Darüber möchte ich nicht urteilen. Ich würde mich lieber nur auf Prag 7 konzentrieren. Selbstverständlich gibt  es in Prag eine bestimmte politische Kultur, die andere überwälzt. Aber in Prag 7 ist das wirklich ins Extreme getrieben worden.

 

 LZ: Frisches Blut scheint in der tschechischen Politik recht rar zu sein. Was hat Sie dazu getrieben, sich parteipolitisch zu engagieren?

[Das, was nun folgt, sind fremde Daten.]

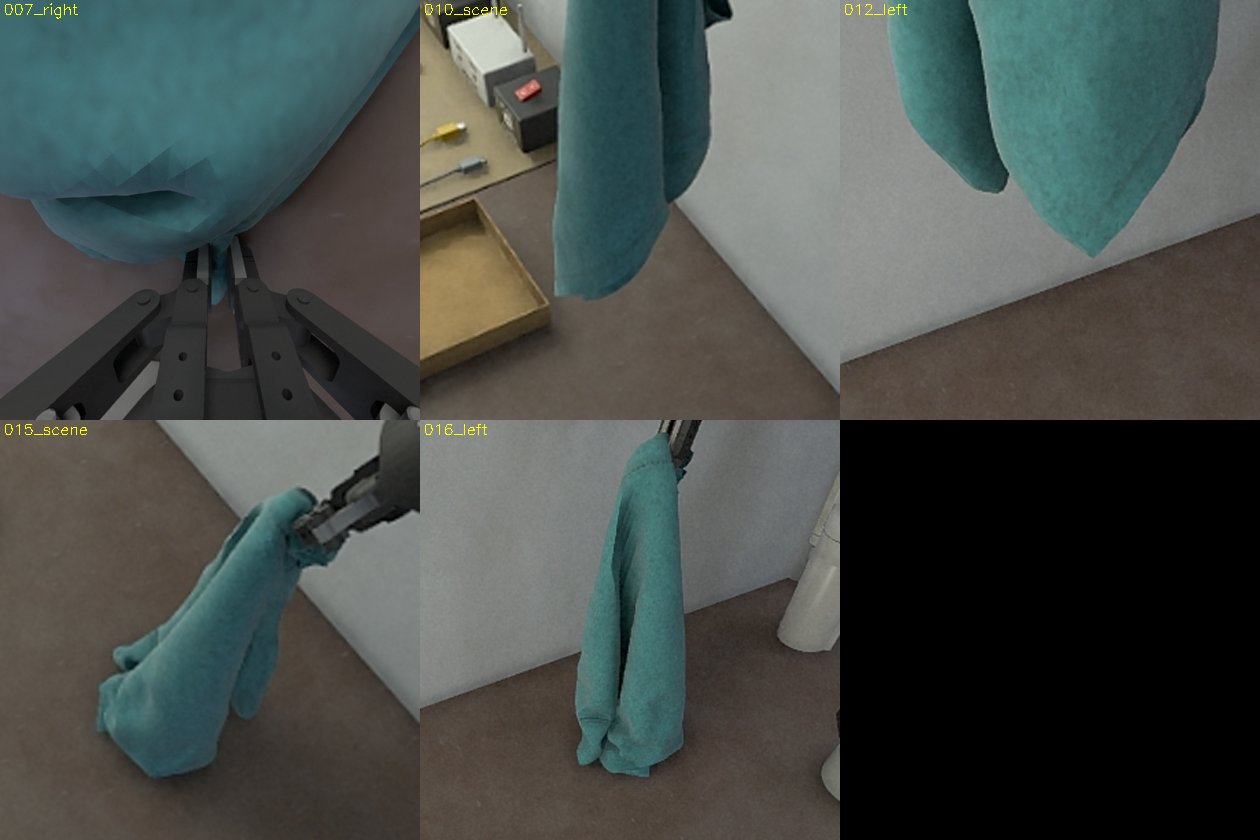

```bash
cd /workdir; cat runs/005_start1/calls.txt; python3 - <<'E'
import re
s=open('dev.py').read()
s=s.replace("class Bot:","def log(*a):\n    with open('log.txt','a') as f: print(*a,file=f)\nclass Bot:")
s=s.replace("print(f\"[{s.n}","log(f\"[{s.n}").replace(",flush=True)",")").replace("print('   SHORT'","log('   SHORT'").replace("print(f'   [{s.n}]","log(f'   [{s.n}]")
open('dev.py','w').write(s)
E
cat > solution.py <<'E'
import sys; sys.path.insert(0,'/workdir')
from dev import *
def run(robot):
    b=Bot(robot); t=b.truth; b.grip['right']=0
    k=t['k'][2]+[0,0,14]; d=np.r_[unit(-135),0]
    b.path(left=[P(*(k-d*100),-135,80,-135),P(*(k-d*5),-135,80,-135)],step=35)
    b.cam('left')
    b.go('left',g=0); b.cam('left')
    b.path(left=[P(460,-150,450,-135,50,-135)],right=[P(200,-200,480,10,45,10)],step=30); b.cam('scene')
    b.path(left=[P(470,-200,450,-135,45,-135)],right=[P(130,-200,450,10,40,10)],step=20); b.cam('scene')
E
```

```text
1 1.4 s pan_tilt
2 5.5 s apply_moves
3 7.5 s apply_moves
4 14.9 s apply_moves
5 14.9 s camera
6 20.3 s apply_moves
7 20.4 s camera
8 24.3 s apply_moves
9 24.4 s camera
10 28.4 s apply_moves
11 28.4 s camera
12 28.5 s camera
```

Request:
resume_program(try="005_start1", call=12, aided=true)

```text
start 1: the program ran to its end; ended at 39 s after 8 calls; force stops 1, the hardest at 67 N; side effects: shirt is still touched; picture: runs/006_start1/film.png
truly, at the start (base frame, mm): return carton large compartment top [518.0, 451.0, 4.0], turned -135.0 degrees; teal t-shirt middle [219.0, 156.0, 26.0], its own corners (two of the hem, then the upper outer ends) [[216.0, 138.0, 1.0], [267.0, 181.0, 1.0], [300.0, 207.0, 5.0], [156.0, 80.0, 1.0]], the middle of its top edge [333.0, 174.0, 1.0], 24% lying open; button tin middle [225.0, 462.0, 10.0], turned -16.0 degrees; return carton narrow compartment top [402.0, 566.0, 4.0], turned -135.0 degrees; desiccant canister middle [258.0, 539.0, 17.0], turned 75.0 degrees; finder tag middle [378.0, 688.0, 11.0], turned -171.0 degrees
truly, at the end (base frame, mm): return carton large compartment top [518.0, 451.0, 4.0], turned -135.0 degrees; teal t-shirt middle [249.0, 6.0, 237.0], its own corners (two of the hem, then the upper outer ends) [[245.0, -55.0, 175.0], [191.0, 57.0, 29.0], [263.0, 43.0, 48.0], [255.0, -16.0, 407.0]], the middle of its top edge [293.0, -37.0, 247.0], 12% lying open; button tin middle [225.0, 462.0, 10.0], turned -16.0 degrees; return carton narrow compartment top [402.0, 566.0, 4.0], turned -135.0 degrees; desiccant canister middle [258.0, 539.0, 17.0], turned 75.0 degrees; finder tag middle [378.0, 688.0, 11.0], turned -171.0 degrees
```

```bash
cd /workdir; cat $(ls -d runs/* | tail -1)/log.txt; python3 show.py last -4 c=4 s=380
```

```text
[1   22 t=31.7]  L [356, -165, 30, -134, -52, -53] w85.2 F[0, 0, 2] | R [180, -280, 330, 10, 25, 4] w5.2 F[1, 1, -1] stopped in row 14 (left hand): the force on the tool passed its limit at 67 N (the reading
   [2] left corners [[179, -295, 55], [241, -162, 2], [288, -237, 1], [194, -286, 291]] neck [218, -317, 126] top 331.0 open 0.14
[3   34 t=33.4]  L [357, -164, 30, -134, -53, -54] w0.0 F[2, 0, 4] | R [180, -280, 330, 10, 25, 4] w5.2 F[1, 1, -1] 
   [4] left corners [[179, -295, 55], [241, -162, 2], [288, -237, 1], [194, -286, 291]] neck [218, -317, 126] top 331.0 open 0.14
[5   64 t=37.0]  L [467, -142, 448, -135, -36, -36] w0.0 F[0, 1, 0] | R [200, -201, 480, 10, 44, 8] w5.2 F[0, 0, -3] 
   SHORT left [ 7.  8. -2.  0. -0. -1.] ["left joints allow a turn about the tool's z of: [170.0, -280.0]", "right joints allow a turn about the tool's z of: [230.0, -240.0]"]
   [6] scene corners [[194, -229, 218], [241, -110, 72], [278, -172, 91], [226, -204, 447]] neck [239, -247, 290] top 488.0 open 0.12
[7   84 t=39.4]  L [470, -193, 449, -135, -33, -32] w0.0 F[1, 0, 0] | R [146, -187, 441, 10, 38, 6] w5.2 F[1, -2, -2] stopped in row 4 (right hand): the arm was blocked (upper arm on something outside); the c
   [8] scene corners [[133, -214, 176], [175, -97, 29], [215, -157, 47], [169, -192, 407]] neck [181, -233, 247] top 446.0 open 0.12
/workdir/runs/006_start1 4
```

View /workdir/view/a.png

 Ich bin in die Politik gegangen, als ich, als Assistent des Abgeordneten Cyril Svoboda, erkannt habe, dass man dort vielen Leuten helfen kann. Natürlich gibt es auch solche, die sich nur irgendwelcher Funktionen oder des Geldes wegen politisch engagieren, die schaden eher. Aber ich sehe, auch bei uns in der KDU-ČSL viele junge und hoffnungsvolle Politiker. Eher fehlen die Th emen, an denen sich ein junger Politiker profilieren kann.

 

 LZ: Sehen Sie Ihre Zukunft in der überregionalen Politik oder möchten Sie lieber in der Lokalpolitik bleiben?

Hauptberuflich bin ich Lehrer. Politisch möchte ich mich auch weiterhin vor allem Prag 7 widmen. Ich werde aber in verschiedenen Wahlen kandidieren, falls mir meine Parteifreunde das Vertrauen schenken.